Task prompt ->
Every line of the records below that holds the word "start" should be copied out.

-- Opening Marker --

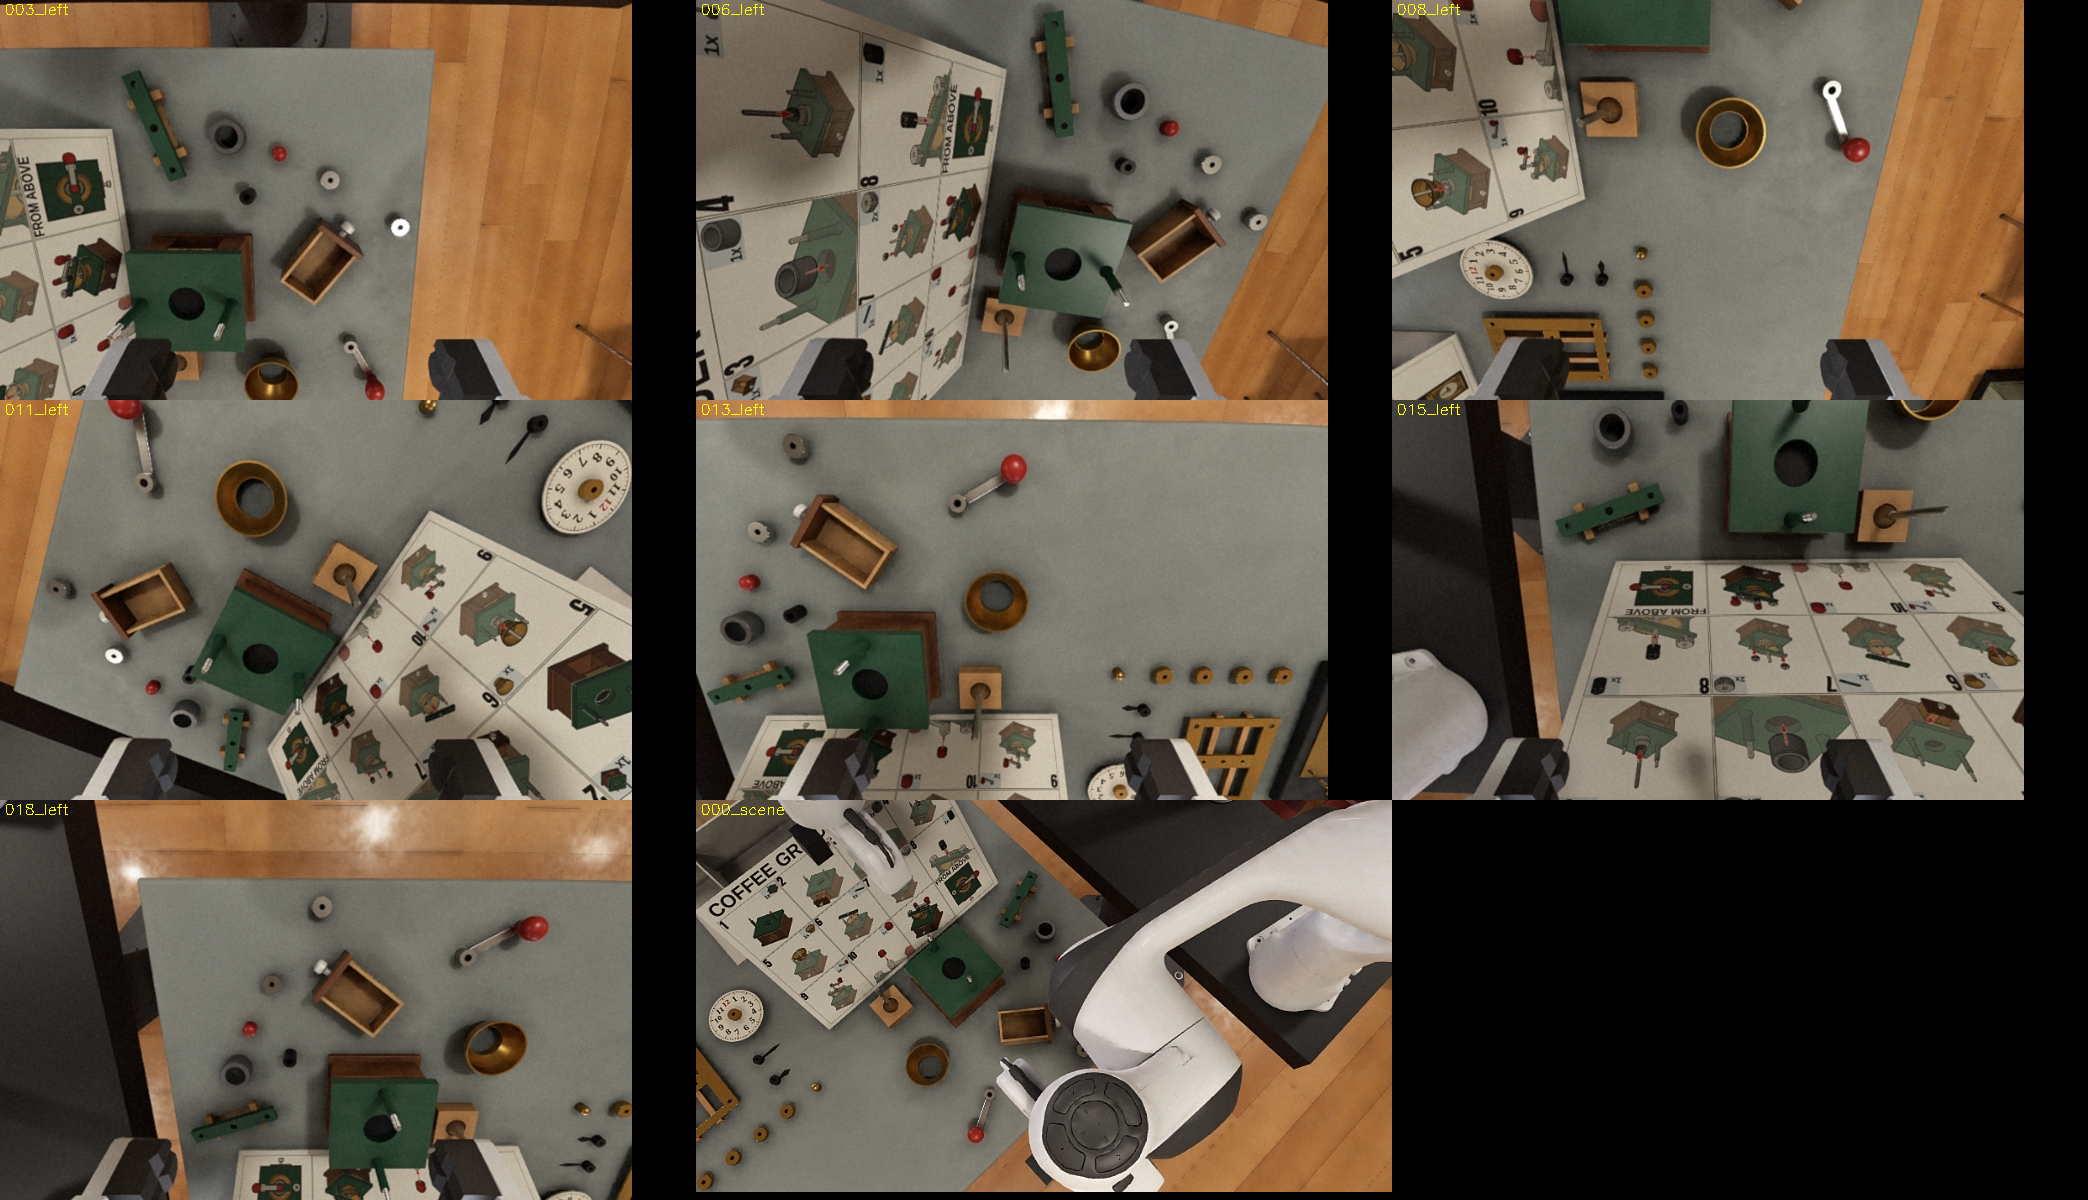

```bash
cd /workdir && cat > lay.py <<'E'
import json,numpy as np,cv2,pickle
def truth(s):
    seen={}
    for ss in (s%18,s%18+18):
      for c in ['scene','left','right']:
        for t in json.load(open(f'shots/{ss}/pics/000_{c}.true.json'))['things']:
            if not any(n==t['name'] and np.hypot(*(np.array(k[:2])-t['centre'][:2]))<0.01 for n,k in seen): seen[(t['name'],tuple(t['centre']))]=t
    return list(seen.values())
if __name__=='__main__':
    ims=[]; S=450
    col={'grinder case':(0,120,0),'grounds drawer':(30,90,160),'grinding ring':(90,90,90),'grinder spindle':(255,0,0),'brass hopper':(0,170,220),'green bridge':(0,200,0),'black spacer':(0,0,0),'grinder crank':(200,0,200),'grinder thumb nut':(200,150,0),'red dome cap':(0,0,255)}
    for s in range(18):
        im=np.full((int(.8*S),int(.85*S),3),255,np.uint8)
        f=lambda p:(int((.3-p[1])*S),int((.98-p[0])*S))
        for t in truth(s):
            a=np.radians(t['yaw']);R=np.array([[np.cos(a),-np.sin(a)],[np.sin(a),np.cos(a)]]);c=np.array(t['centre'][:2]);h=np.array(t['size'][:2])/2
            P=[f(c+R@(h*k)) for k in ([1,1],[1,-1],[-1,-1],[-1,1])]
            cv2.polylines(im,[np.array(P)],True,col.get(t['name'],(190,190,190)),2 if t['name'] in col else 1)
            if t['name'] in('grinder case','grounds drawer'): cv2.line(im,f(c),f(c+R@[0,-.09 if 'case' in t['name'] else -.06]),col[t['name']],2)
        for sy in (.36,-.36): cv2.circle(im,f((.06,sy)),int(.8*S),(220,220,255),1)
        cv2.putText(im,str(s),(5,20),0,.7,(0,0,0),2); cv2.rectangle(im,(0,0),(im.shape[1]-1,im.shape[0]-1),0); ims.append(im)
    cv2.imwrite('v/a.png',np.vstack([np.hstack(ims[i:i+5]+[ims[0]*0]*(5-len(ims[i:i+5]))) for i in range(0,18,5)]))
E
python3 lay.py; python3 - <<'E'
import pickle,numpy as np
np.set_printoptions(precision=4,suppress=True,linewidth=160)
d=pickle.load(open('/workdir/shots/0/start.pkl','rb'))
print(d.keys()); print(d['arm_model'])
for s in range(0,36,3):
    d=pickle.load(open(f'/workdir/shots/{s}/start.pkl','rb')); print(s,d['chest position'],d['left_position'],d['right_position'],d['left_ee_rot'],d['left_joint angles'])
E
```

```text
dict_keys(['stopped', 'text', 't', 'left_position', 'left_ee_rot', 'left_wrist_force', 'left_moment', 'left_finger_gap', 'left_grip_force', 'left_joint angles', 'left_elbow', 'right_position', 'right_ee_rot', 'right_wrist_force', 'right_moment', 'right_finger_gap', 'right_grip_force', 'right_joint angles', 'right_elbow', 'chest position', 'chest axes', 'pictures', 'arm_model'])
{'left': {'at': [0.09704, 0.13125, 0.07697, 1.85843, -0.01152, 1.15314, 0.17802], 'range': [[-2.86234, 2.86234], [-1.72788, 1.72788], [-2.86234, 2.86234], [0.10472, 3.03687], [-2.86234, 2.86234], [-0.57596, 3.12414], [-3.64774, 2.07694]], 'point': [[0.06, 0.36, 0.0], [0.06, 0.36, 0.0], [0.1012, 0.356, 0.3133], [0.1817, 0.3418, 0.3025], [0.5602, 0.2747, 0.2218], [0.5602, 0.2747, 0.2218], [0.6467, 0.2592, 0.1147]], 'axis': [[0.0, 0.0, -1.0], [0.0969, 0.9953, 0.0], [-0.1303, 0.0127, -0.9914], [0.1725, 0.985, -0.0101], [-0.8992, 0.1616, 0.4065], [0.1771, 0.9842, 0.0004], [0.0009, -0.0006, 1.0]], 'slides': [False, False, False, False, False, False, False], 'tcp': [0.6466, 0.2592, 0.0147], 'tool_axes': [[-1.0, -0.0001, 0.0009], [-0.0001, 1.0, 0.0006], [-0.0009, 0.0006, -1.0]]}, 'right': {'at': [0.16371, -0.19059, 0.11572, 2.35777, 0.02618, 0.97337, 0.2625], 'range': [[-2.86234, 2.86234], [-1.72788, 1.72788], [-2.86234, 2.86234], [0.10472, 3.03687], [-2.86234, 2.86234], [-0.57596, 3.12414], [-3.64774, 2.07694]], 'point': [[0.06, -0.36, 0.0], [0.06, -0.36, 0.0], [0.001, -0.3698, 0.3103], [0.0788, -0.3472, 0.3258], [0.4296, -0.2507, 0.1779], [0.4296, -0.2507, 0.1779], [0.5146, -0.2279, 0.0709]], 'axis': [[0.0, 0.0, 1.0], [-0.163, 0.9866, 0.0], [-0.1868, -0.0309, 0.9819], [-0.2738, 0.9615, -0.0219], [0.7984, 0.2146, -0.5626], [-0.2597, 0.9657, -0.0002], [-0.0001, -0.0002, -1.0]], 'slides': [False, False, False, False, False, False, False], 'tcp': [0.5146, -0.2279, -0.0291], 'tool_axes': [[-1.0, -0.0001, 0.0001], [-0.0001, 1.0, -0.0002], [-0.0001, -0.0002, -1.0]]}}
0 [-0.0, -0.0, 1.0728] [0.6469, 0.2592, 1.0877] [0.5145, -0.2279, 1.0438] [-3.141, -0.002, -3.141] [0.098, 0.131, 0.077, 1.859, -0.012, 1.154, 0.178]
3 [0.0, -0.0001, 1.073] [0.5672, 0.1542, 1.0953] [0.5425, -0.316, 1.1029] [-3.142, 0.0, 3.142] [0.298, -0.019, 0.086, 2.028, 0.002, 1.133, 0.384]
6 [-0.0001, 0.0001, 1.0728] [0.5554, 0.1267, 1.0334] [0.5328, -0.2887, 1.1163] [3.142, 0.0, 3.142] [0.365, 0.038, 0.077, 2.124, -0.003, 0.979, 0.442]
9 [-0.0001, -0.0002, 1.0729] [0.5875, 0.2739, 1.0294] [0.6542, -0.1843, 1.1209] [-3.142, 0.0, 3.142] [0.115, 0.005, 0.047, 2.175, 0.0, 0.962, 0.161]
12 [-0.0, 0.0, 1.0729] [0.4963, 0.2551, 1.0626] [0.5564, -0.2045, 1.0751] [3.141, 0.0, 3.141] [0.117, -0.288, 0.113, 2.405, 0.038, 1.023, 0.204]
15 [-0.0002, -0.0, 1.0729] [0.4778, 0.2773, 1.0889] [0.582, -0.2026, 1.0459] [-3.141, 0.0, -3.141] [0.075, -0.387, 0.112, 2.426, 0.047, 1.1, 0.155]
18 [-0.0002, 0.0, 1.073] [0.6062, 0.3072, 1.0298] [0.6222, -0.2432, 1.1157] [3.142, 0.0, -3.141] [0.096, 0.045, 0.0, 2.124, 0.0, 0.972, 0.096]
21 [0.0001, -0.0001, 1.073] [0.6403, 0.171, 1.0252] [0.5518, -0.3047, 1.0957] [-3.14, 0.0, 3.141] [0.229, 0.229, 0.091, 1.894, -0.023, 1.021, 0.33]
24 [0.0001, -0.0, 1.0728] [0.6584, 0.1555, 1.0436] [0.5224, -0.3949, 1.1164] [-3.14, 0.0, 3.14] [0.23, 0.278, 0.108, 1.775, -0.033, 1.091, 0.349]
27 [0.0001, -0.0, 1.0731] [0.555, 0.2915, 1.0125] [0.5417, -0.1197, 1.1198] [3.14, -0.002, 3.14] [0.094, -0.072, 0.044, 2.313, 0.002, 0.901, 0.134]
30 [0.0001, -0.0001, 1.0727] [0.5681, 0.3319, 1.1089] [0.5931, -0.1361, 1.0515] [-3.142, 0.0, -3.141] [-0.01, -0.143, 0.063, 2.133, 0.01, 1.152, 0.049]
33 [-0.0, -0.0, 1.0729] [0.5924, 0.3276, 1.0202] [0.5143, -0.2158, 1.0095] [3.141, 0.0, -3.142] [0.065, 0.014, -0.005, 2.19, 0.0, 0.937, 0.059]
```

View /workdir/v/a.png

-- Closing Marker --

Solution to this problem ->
d=pickle.load(open('/workdir/shots/0/start.pkl','rb'))
    d=pickle.load(open(f'/workdir/shots/{s}/start.pkl','rb')); print(s,d['chest position'],d['left_position'],d['right_position'],d['left_ee_rot'],d['left_joint angles'])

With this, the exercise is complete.